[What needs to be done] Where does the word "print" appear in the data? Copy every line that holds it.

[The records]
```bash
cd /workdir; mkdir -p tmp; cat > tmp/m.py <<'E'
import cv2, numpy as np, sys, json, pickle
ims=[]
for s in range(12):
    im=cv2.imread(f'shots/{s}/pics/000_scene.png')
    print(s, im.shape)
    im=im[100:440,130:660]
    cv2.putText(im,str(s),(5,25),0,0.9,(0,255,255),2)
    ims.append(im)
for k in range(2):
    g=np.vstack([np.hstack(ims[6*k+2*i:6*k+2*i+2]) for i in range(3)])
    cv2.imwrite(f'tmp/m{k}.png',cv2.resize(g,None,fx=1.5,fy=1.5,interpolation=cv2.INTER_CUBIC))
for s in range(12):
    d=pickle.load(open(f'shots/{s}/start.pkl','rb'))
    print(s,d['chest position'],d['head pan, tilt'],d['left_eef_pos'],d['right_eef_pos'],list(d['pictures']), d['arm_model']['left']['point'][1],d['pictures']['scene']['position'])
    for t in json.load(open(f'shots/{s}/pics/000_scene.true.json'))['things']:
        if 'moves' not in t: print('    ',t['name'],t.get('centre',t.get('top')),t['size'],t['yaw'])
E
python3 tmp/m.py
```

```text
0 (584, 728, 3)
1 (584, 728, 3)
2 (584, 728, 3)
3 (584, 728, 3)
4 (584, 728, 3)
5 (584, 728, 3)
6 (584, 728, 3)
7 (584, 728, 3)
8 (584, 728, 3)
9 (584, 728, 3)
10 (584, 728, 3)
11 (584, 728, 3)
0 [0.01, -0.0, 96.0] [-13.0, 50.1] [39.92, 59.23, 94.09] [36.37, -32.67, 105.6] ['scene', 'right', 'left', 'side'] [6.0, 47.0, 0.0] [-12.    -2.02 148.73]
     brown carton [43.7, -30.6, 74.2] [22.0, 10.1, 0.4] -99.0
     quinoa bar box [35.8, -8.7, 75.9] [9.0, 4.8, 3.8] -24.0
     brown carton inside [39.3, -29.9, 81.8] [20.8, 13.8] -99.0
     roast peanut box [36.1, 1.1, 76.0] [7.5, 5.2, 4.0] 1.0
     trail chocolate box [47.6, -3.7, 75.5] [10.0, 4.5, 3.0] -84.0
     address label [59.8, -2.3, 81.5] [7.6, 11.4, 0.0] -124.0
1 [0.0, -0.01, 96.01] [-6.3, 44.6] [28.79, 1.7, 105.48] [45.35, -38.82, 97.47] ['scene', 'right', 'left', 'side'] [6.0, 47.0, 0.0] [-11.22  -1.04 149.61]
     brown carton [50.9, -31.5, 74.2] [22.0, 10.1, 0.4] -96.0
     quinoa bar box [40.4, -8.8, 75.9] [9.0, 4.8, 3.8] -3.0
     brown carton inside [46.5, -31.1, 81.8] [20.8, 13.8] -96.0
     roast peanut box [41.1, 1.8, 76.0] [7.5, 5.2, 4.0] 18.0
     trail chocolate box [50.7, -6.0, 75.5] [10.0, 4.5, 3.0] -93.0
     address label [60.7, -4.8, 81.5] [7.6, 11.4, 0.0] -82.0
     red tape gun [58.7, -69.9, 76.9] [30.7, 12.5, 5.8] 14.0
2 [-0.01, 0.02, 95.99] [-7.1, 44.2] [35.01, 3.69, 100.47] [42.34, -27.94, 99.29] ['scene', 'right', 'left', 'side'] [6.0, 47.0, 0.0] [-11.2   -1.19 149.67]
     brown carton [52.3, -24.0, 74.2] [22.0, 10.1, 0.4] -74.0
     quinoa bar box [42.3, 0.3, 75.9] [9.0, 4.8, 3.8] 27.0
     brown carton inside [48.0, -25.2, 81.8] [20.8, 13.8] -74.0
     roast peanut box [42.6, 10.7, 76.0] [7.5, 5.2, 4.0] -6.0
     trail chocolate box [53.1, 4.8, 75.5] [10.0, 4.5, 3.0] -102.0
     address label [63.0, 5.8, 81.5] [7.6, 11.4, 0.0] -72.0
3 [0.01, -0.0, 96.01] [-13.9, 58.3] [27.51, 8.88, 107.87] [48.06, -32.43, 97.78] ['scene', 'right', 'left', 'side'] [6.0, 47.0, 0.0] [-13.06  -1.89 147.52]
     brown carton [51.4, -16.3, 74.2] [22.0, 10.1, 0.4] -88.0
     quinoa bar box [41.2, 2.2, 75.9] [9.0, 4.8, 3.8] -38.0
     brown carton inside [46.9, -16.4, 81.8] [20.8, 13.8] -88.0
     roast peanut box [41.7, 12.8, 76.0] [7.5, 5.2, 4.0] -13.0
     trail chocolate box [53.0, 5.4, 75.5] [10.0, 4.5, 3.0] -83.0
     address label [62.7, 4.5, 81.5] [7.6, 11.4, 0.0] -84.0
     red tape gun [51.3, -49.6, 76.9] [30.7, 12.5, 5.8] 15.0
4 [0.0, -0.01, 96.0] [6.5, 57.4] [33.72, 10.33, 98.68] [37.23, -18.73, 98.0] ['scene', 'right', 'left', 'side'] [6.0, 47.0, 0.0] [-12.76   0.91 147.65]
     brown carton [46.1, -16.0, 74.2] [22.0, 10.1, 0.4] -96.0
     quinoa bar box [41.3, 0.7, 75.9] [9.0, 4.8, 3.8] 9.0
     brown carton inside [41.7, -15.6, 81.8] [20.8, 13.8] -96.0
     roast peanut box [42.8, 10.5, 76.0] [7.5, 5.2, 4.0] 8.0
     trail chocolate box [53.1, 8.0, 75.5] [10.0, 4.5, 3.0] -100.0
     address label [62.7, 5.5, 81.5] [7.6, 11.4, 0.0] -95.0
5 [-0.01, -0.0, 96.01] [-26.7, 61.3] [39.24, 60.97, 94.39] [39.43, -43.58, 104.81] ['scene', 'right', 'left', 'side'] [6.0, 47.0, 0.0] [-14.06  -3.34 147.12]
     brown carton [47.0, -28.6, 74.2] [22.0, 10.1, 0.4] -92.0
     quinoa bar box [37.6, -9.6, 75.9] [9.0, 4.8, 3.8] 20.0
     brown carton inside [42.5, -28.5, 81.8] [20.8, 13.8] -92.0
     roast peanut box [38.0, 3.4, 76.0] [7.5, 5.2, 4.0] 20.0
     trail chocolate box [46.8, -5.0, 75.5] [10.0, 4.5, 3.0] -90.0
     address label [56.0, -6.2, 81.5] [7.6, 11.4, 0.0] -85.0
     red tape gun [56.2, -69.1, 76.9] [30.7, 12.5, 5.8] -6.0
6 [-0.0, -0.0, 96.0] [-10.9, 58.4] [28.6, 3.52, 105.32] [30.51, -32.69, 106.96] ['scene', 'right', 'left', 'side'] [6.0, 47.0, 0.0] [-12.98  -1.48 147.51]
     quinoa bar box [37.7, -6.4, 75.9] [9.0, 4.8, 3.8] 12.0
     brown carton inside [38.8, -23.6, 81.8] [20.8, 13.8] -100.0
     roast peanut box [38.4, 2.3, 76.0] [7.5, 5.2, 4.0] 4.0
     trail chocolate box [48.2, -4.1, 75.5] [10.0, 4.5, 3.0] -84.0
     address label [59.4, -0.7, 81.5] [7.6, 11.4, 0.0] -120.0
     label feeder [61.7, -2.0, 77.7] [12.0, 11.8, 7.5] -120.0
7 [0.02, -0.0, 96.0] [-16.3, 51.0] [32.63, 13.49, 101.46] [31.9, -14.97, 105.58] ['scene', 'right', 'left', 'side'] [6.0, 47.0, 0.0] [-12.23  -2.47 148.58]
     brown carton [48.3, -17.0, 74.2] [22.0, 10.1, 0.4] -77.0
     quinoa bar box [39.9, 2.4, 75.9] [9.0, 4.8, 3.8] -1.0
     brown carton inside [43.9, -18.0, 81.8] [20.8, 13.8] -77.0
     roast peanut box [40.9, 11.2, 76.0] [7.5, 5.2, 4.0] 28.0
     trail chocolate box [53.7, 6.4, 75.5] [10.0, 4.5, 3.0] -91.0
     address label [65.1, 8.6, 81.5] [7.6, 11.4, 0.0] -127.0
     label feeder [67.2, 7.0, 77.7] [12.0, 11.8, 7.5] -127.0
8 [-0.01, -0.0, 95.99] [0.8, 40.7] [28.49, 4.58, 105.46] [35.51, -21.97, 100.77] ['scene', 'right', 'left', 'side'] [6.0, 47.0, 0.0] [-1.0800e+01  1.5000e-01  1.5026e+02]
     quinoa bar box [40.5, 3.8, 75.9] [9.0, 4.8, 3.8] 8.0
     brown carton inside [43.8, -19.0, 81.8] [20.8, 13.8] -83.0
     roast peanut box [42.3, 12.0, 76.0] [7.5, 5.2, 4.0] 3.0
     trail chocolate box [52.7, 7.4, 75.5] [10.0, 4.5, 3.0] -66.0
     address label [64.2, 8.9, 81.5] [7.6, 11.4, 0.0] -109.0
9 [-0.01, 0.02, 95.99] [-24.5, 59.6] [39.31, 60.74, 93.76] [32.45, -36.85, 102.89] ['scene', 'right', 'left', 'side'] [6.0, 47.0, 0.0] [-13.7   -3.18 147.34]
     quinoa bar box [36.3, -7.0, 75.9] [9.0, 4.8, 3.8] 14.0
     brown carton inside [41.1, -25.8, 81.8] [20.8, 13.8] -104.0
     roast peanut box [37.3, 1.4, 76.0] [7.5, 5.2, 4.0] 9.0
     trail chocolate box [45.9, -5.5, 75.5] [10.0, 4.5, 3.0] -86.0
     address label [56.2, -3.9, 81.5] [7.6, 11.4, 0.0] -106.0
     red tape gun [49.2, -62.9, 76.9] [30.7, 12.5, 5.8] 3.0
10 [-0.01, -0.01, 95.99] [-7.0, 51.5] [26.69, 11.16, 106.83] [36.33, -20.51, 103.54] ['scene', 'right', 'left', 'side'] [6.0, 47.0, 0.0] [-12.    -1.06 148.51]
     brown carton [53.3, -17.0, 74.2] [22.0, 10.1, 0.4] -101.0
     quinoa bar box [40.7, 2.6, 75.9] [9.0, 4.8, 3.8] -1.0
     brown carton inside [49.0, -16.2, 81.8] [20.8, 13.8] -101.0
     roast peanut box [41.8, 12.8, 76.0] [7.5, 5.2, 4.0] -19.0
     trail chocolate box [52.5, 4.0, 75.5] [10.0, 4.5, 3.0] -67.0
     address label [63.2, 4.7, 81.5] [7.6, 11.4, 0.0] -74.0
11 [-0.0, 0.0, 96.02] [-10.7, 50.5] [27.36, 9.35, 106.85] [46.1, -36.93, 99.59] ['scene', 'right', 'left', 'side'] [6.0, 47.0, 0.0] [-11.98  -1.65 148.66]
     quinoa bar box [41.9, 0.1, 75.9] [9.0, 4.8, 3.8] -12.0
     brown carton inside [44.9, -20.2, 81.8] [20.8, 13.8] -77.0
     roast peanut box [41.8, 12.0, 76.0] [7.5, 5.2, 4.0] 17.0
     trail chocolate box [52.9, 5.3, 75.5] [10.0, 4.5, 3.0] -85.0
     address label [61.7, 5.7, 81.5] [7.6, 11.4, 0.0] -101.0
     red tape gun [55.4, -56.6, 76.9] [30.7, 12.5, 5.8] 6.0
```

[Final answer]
    print(s, im.shape)
    print(s,d['chest position'],d['head pan, tilt'],d['left_eef_pos'],d['right_eef_pos'],list(d['pictures']), d['arm_model']['left']['point'][1],d['pictures']['scene']['position'])
        if 'moves' not in t: print('    ',t['name'],t.get('centre',t.get('top')),t['size'],t['yaw'])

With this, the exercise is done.